2.3 On 13th May, 2000, the plaintiff‟s father again took the
plaintiff to the hospital at about 09:00 A.M. The doctor of
another unit was present in OPD who said that the plaintiff‟s
case has been spoiled by the doctors who attended the
plaintiff on 11th and 12th May, 2000. The plaintiff‟s plaster was
cut and he was told that immediate emergency operation was
to be done.
2.4 On 14th May, 2000, the surgery was performed to
amputate the left arm/hand of the plaintiff.
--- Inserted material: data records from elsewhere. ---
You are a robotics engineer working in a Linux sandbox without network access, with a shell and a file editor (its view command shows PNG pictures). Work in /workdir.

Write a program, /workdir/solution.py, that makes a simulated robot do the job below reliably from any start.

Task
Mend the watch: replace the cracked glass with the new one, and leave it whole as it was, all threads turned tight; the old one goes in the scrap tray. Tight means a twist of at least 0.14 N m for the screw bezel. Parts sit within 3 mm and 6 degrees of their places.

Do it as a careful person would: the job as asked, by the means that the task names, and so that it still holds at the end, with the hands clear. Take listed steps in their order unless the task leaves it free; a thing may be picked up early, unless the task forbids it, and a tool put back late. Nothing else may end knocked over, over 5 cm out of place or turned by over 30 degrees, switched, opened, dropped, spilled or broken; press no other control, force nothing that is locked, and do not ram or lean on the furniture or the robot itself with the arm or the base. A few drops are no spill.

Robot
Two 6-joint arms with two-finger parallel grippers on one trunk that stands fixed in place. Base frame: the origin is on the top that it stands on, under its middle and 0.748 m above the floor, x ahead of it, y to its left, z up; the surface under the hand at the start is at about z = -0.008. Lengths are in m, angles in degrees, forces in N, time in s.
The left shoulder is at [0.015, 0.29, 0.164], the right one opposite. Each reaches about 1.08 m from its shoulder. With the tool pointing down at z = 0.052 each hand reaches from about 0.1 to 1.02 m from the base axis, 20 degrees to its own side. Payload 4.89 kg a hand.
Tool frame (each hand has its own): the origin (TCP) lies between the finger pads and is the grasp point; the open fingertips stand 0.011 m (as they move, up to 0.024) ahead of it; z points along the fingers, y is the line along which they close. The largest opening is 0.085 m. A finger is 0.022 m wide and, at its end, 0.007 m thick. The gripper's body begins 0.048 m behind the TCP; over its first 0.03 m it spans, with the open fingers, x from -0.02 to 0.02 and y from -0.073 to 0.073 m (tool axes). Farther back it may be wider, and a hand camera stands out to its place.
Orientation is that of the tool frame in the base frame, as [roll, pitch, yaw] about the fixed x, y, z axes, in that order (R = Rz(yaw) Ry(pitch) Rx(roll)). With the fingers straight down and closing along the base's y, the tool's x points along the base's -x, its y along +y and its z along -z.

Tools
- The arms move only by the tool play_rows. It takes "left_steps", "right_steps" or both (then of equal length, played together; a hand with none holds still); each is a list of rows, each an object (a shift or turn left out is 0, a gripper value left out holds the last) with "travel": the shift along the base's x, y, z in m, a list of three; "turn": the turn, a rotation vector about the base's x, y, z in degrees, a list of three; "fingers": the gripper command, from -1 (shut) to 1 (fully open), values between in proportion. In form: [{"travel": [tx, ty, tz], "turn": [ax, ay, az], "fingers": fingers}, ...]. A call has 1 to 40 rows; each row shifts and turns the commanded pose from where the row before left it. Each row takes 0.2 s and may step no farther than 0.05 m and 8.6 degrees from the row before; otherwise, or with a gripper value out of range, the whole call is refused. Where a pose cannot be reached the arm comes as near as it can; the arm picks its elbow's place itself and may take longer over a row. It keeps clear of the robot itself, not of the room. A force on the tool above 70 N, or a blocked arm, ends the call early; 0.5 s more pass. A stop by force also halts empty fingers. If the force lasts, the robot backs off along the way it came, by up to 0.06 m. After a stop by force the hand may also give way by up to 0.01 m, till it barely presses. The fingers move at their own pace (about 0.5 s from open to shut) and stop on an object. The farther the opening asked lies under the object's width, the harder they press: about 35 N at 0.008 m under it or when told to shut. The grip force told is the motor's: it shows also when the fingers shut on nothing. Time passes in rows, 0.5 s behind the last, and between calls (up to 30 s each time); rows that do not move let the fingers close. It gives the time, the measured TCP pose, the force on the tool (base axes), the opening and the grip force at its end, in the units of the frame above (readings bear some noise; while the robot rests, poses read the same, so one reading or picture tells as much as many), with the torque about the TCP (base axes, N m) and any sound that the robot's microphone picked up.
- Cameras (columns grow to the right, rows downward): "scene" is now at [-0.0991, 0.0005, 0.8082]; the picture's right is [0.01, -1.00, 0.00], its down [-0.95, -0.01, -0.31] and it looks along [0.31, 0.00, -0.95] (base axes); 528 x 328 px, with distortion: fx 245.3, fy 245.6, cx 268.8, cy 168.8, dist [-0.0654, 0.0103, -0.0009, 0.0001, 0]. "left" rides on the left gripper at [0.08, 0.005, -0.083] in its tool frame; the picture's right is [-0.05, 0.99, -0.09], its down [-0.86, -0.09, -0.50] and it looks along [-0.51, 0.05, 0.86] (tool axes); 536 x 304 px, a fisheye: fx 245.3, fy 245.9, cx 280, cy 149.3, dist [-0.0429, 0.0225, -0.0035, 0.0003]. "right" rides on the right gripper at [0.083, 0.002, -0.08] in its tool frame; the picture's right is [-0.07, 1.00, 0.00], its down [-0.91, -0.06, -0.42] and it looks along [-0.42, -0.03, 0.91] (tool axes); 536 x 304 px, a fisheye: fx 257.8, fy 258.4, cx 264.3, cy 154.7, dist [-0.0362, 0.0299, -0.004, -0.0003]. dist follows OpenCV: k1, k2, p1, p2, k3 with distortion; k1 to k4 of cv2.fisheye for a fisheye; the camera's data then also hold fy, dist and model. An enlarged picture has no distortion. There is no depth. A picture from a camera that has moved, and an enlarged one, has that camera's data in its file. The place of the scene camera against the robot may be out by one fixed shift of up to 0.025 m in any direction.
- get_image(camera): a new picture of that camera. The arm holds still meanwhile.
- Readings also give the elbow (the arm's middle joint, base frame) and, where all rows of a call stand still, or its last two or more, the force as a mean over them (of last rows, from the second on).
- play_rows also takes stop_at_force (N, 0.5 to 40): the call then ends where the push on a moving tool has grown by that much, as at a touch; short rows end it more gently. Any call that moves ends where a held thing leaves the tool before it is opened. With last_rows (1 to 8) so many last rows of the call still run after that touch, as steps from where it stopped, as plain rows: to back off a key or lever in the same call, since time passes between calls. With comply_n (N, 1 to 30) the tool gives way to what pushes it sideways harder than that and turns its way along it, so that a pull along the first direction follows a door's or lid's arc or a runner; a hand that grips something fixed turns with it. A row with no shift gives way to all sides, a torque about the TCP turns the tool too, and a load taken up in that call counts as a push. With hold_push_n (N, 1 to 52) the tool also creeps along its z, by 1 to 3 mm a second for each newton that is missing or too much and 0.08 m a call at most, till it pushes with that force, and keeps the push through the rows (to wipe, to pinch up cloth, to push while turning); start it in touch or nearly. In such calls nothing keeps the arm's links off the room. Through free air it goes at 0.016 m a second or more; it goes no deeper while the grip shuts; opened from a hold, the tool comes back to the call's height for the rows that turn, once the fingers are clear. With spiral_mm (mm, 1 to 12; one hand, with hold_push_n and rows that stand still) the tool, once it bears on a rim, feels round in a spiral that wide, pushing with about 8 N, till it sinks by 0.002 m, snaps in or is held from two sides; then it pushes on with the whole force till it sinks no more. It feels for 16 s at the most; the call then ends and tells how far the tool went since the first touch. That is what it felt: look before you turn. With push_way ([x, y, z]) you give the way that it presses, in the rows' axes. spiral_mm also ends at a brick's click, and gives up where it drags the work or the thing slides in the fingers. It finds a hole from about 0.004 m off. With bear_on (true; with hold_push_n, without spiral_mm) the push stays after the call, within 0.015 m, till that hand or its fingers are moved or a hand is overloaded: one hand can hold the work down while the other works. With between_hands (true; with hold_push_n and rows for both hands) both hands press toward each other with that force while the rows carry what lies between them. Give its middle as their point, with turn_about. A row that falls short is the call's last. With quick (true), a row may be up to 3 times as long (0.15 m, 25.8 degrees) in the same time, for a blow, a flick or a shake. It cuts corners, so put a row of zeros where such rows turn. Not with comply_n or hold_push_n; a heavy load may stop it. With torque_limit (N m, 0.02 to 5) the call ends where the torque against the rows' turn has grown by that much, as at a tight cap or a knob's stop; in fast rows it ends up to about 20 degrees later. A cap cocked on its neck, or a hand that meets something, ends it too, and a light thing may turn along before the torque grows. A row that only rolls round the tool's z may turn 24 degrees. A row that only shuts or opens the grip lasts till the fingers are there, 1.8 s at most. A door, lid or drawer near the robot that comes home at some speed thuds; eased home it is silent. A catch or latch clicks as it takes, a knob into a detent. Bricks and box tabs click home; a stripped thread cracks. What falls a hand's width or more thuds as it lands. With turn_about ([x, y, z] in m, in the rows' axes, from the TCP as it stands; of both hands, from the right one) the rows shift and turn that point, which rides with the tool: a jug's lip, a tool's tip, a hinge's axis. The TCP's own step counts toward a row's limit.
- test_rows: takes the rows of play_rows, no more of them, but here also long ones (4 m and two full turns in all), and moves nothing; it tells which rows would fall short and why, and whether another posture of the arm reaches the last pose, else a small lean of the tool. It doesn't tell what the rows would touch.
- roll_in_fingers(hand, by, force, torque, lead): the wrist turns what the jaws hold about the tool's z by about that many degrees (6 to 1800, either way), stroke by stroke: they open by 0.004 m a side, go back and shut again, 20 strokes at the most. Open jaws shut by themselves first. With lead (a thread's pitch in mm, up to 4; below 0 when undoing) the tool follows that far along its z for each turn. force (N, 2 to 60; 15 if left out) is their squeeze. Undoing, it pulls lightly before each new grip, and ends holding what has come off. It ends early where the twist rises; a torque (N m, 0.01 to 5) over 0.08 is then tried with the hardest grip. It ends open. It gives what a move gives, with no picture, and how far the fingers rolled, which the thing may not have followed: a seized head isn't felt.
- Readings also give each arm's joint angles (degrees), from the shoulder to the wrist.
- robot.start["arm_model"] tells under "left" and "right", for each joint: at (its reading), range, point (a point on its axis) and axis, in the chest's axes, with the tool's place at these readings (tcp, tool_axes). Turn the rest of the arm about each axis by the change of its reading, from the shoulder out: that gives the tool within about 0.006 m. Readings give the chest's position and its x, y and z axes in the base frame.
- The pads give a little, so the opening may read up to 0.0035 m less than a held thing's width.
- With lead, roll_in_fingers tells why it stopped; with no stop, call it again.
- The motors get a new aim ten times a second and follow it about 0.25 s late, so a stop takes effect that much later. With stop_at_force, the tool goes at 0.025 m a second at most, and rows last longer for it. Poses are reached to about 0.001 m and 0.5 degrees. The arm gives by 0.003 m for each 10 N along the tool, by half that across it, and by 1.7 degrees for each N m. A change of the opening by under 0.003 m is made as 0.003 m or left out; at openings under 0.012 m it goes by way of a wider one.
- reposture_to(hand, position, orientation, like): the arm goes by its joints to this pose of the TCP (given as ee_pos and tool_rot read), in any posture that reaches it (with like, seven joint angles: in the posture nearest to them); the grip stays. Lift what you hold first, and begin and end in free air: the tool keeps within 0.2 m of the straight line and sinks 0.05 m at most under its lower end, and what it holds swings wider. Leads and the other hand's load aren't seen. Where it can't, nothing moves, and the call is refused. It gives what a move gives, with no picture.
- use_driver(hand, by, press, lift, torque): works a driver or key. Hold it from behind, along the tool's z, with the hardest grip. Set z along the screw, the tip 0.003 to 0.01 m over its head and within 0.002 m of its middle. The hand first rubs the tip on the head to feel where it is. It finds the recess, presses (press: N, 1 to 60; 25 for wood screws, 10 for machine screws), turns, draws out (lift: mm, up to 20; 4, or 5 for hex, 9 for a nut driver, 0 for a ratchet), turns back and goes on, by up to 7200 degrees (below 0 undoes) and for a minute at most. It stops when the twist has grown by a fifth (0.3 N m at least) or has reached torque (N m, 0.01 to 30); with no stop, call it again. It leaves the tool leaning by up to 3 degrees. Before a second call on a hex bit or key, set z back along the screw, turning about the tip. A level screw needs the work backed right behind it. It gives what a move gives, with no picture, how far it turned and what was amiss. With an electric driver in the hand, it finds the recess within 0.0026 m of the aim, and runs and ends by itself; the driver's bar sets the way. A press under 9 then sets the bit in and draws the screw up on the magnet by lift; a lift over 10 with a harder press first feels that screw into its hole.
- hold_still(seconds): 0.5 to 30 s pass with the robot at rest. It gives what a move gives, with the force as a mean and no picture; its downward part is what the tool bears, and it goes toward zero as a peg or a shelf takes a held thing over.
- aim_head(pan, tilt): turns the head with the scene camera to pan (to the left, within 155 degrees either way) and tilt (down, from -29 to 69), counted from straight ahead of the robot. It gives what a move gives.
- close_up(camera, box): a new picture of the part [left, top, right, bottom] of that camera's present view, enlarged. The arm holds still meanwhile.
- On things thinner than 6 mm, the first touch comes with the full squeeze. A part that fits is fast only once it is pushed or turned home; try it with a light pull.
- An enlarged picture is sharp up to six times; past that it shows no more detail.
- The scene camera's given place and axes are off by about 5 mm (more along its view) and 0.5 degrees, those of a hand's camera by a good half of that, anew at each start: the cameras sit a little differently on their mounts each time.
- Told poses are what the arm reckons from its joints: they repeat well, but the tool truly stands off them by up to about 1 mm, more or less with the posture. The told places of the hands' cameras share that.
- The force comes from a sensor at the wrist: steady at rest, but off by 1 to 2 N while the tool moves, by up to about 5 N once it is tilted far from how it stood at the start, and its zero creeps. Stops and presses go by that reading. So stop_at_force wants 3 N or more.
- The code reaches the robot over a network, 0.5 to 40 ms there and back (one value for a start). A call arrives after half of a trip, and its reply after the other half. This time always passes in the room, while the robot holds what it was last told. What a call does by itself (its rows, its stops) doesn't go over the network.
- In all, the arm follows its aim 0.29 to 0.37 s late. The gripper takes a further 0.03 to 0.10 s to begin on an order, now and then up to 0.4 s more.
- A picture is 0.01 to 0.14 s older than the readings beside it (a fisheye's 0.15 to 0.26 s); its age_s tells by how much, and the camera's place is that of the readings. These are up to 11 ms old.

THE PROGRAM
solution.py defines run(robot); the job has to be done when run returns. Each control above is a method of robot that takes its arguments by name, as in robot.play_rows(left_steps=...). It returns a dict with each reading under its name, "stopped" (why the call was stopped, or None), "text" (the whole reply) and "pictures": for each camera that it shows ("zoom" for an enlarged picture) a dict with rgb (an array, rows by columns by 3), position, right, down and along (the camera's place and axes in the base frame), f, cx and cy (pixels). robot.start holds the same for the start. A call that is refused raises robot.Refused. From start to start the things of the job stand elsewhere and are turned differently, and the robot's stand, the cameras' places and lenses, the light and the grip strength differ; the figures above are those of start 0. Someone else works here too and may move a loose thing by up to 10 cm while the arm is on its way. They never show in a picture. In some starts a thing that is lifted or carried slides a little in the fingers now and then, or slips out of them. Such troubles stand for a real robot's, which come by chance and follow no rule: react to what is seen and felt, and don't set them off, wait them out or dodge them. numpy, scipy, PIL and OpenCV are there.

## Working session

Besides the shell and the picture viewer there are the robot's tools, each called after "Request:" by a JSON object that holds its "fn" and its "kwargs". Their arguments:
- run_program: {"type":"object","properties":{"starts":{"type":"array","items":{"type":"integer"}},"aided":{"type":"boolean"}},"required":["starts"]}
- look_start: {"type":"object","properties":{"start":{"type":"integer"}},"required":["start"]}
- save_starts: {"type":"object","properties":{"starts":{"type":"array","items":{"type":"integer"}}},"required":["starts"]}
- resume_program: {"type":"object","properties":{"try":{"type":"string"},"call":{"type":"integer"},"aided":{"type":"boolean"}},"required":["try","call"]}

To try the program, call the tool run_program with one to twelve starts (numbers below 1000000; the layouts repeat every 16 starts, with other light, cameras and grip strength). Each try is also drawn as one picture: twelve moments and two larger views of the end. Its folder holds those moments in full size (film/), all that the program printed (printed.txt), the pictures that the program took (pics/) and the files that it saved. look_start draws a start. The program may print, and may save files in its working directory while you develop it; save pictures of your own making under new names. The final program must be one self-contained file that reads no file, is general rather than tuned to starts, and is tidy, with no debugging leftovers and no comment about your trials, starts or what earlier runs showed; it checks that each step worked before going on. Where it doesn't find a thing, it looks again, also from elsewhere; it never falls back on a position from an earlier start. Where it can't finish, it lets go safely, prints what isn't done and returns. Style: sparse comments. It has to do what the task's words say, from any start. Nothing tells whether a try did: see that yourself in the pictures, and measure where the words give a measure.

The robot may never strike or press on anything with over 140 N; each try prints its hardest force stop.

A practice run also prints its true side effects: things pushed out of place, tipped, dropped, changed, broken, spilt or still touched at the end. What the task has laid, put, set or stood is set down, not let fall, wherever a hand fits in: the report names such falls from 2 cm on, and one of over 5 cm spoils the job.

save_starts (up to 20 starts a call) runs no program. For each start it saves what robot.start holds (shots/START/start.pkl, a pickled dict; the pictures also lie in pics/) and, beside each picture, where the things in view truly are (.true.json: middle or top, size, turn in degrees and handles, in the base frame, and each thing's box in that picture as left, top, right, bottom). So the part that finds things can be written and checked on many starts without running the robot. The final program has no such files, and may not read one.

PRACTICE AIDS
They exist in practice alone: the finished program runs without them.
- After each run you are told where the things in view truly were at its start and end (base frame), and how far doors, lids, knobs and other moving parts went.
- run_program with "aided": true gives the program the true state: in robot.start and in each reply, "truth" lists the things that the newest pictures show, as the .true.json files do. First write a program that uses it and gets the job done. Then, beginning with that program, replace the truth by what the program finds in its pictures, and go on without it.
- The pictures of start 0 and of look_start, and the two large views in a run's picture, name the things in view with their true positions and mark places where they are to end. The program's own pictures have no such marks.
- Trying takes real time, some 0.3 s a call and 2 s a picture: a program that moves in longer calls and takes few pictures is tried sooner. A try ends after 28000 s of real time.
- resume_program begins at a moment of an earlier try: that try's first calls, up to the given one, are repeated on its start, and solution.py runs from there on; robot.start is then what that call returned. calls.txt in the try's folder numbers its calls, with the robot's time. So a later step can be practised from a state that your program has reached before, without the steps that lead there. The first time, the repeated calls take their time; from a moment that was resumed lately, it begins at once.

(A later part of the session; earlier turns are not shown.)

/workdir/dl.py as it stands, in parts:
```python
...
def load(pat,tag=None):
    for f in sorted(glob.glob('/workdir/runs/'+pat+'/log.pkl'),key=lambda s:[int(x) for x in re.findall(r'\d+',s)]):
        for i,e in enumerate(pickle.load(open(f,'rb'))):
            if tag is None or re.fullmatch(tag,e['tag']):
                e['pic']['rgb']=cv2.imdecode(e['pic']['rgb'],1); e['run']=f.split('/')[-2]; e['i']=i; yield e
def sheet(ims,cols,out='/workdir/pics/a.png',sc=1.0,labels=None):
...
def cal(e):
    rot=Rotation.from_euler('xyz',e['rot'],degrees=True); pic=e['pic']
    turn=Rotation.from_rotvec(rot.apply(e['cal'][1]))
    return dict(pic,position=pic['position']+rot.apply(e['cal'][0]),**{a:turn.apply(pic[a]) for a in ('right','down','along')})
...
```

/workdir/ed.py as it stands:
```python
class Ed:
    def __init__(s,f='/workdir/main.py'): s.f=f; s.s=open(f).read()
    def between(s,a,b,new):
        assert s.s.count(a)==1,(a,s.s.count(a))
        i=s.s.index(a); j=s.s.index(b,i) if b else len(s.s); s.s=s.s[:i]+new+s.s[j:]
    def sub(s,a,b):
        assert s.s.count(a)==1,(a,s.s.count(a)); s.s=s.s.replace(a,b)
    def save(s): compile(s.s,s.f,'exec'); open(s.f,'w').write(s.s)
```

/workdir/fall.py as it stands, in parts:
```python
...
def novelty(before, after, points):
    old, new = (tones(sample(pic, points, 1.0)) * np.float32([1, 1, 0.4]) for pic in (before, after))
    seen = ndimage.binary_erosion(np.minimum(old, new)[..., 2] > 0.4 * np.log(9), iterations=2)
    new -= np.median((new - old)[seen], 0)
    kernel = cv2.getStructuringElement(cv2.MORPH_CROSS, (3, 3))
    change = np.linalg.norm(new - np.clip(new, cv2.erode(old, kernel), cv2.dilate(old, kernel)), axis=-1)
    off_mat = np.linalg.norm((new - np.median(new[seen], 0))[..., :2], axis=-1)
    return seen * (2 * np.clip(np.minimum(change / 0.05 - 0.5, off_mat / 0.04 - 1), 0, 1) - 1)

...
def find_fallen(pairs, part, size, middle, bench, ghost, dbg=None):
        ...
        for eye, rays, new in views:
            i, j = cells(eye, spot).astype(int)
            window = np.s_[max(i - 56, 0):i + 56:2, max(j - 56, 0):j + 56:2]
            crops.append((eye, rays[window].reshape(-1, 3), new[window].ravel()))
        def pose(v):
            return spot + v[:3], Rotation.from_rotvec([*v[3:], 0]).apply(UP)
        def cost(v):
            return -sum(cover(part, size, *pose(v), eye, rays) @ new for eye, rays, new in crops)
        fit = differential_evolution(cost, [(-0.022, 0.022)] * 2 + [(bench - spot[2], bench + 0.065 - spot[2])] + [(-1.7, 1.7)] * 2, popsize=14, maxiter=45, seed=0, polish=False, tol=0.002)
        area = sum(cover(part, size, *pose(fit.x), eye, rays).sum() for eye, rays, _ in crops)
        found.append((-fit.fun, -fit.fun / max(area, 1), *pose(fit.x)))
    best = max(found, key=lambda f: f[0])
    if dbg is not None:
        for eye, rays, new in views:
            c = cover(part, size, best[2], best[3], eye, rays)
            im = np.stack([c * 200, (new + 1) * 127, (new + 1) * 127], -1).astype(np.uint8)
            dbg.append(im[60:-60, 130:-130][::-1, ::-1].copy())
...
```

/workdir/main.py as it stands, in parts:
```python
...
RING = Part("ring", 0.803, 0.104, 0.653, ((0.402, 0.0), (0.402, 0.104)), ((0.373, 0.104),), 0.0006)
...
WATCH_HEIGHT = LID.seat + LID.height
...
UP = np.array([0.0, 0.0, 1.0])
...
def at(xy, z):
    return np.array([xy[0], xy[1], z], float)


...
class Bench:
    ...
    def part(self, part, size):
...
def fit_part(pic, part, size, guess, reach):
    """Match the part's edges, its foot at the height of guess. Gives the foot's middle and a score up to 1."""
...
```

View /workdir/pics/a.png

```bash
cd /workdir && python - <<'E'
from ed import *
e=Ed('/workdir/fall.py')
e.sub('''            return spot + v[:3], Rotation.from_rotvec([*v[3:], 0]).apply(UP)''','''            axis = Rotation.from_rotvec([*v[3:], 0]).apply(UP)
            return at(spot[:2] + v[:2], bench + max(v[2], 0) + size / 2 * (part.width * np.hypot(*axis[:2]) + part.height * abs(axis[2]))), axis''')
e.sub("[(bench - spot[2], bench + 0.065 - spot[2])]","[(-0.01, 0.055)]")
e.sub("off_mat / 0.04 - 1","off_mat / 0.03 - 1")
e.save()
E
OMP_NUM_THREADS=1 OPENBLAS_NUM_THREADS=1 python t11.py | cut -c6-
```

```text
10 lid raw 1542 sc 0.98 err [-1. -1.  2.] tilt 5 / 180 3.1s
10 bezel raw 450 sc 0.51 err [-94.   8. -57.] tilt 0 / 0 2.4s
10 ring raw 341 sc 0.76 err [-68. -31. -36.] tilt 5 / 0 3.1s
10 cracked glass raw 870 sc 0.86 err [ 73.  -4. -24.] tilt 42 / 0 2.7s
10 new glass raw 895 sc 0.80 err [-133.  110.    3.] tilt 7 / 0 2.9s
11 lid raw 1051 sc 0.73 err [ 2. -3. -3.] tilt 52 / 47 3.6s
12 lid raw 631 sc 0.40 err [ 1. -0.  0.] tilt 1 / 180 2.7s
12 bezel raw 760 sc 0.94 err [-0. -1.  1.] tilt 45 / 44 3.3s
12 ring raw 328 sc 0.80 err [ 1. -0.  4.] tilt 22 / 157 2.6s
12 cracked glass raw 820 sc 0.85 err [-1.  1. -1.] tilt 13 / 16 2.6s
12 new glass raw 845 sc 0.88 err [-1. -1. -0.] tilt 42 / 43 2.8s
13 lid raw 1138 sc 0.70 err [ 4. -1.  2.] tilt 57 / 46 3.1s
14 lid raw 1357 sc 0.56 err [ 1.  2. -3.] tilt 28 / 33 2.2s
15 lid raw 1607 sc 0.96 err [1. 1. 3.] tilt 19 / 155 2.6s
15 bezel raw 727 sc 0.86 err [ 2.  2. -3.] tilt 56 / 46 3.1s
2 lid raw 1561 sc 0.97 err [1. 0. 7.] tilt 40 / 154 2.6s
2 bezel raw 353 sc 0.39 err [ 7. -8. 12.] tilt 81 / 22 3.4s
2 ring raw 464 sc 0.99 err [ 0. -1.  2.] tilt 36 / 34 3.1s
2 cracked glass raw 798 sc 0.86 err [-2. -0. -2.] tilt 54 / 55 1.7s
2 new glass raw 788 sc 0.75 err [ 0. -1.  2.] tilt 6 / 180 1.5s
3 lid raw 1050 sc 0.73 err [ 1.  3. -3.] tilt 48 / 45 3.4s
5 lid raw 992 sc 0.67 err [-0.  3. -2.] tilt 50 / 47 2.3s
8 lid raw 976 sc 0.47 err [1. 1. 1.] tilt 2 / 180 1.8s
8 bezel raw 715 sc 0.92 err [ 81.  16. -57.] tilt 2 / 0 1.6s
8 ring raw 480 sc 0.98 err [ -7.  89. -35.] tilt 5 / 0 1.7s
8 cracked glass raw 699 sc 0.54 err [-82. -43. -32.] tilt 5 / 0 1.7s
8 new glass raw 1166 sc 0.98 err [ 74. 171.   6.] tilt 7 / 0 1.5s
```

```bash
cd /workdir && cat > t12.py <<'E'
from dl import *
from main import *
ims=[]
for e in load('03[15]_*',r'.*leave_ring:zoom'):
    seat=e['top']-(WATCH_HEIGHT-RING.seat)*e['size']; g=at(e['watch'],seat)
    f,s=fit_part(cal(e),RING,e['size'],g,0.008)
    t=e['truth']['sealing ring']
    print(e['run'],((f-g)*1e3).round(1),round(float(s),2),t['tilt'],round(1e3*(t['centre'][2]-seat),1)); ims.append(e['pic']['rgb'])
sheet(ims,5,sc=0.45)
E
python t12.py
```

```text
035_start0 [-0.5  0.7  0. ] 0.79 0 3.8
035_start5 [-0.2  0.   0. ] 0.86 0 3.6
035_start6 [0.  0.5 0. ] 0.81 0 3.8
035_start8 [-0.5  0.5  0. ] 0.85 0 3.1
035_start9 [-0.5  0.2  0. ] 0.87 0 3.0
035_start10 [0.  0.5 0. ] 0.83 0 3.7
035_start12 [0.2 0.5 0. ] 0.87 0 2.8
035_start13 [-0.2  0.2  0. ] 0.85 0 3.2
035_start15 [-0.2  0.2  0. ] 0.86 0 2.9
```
2.5 The plaintiff claimed compensation of `20,00,000/- on the
ground that he was left handed and the amputation of the left
hand had permanently disabled him for the whole life, ruined
his career as well as matrimonial prospects and disfigured him.
3. Defendants' Case
3.1 The defendants admitted the arrival of the plaintiff in the
casualty of Dr. Ram Manohar Lohia Hospital at about 11:00
A.M. where he was referred to orthopedic emergency room
being a case of fracture of left forearm. The plaintiff was
immediately X-rayed in the X-ray room attached to the
emergency and was found having fracture of both the bones of
the forearm with a punctured wound. The plaintiff was taken
to the attached O.T. where the wound was cleaned, analgesic
injection was given and the plaster was applied after setting of
the fracture. The injection of tetanus toxoid was also given to
the plaintiff and he was asked to report to the hospital next
day in the fracture follow-up clinic.
3.2 On 12th May, 2000, the plaintiff visited the follow-up clinic
of the hospital and he was warned to come to orthopedic
emergency in case of increase in pain.
3.3 On 12th May, 2000 at about 03:00 P.M., the plaintiff again
visited the orthopedic emergency when the plaster was cut to
clean the wound and a new plaster was applied.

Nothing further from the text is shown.